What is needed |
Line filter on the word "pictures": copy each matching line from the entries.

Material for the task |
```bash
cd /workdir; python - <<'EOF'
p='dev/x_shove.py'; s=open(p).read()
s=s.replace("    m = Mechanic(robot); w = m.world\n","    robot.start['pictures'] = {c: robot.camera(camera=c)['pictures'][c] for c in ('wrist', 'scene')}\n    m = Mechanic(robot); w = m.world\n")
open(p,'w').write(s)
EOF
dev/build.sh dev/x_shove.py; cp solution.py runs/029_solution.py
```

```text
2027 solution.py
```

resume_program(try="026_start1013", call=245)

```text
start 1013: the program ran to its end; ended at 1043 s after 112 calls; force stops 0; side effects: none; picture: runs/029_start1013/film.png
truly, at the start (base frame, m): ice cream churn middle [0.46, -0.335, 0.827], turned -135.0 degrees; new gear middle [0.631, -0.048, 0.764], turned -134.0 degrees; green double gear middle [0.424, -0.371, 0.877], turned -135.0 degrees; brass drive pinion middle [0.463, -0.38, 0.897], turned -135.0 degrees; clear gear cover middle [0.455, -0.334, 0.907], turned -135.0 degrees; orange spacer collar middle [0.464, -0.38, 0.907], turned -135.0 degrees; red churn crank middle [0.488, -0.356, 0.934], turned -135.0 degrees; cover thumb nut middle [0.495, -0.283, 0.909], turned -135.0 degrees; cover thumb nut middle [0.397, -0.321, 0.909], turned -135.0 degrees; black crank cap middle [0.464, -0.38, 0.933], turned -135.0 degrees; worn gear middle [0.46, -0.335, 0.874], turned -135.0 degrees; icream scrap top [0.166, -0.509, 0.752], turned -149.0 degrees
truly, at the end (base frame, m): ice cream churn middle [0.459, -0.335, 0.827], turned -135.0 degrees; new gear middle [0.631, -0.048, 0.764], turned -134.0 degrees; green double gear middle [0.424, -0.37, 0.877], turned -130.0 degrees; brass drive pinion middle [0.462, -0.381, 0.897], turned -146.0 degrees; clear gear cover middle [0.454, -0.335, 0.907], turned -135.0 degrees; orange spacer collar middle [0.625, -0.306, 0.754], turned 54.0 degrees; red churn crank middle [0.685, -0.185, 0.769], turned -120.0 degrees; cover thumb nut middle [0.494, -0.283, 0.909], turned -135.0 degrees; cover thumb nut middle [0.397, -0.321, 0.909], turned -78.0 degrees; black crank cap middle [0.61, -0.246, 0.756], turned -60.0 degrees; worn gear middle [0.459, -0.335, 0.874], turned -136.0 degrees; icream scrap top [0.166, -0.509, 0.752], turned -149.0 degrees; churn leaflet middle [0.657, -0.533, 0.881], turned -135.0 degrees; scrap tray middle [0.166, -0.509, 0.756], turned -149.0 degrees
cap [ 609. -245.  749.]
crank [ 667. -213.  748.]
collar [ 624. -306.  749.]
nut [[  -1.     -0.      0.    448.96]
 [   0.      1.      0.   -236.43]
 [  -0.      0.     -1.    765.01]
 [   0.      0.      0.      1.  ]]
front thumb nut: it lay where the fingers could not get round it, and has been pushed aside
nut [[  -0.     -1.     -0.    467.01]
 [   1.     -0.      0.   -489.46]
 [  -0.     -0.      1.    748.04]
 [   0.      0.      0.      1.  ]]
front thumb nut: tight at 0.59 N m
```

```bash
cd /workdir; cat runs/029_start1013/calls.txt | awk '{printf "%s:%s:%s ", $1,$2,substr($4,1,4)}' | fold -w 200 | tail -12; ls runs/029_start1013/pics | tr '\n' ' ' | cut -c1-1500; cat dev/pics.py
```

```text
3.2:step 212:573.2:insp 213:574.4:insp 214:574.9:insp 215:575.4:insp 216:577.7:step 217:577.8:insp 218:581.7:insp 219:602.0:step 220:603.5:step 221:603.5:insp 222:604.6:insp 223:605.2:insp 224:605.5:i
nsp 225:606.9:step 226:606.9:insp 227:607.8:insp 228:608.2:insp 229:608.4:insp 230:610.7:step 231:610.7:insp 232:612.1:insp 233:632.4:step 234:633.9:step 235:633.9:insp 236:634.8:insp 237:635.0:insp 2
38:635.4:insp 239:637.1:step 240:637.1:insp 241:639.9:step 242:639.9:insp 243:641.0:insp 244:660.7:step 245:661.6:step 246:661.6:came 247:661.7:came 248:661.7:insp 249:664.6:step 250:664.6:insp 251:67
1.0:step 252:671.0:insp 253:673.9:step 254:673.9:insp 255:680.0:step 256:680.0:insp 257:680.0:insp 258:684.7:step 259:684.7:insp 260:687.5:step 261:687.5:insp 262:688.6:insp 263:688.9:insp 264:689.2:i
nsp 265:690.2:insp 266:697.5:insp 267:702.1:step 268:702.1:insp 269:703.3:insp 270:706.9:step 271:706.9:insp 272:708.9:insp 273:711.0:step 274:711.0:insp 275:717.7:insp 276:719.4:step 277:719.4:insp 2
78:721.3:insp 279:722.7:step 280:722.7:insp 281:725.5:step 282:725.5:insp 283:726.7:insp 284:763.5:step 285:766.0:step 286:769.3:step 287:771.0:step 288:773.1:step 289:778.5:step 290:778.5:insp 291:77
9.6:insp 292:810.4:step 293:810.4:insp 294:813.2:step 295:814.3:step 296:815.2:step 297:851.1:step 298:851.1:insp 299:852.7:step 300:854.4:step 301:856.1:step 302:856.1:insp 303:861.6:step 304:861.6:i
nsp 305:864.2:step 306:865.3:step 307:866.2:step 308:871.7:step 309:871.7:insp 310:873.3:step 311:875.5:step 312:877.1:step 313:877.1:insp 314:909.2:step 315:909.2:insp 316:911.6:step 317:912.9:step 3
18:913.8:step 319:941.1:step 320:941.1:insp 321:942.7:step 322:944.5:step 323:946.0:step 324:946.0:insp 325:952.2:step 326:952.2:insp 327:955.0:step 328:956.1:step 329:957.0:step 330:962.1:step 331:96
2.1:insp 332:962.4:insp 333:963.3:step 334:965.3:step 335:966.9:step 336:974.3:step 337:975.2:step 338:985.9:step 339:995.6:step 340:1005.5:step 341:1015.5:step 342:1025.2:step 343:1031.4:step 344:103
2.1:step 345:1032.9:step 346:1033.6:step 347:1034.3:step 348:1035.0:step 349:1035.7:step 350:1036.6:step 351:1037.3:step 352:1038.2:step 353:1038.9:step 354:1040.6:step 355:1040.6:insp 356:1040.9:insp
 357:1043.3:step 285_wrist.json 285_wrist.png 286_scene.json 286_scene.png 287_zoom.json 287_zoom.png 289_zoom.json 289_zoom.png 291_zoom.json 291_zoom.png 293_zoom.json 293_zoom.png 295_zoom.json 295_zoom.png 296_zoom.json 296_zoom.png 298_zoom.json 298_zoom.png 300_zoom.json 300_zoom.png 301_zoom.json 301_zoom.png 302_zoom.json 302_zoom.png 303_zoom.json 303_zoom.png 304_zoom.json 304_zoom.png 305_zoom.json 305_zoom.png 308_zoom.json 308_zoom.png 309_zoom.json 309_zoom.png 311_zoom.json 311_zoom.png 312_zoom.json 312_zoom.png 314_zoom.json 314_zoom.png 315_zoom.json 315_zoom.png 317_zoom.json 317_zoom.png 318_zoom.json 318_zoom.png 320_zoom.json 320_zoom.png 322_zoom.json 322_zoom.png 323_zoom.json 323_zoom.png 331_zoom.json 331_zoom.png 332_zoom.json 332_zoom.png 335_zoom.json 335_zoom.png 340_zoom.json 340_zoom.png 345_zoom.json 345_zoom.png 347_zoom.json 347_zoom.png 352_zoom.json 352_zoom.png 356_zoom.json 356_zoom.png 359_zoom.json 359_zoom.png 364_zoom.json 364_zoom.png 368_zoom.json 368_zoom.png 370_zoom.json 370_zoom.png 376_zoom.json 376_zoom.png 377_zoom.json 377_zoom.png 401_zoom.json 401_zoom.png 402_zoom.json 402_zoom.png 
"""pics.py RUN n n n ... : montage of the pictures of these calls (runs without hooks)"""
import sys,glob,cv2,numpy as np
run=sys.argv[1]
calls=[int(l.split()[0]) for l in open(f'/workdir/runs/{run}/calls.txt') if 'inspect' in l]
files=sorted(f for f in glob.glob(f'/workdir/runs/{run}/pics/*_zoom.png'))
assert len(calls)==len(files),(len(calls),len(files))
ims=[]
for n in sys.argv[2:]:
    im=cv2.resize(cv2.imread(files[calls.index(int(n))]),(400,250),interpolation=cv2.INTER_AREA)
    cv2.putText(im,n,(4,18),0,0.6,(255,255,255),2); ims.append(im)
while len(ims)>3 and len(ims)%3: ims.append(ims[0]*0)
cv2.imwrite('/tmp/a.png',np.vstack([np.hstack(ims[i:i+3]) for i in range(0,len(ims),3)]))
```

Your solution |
s=s.replace("    m = Mechanic(robot); w = m.world\n","    robot.start['pictures'] = {c: robot.camera(camera=c)['pictures'][c] for c in ('wrist', 'scene')}\n    m = Mechanic(robot); w = m.world\n")
"""pics.py RUN n n n ... : montage of the pictures of these calls (runs without hooks)"""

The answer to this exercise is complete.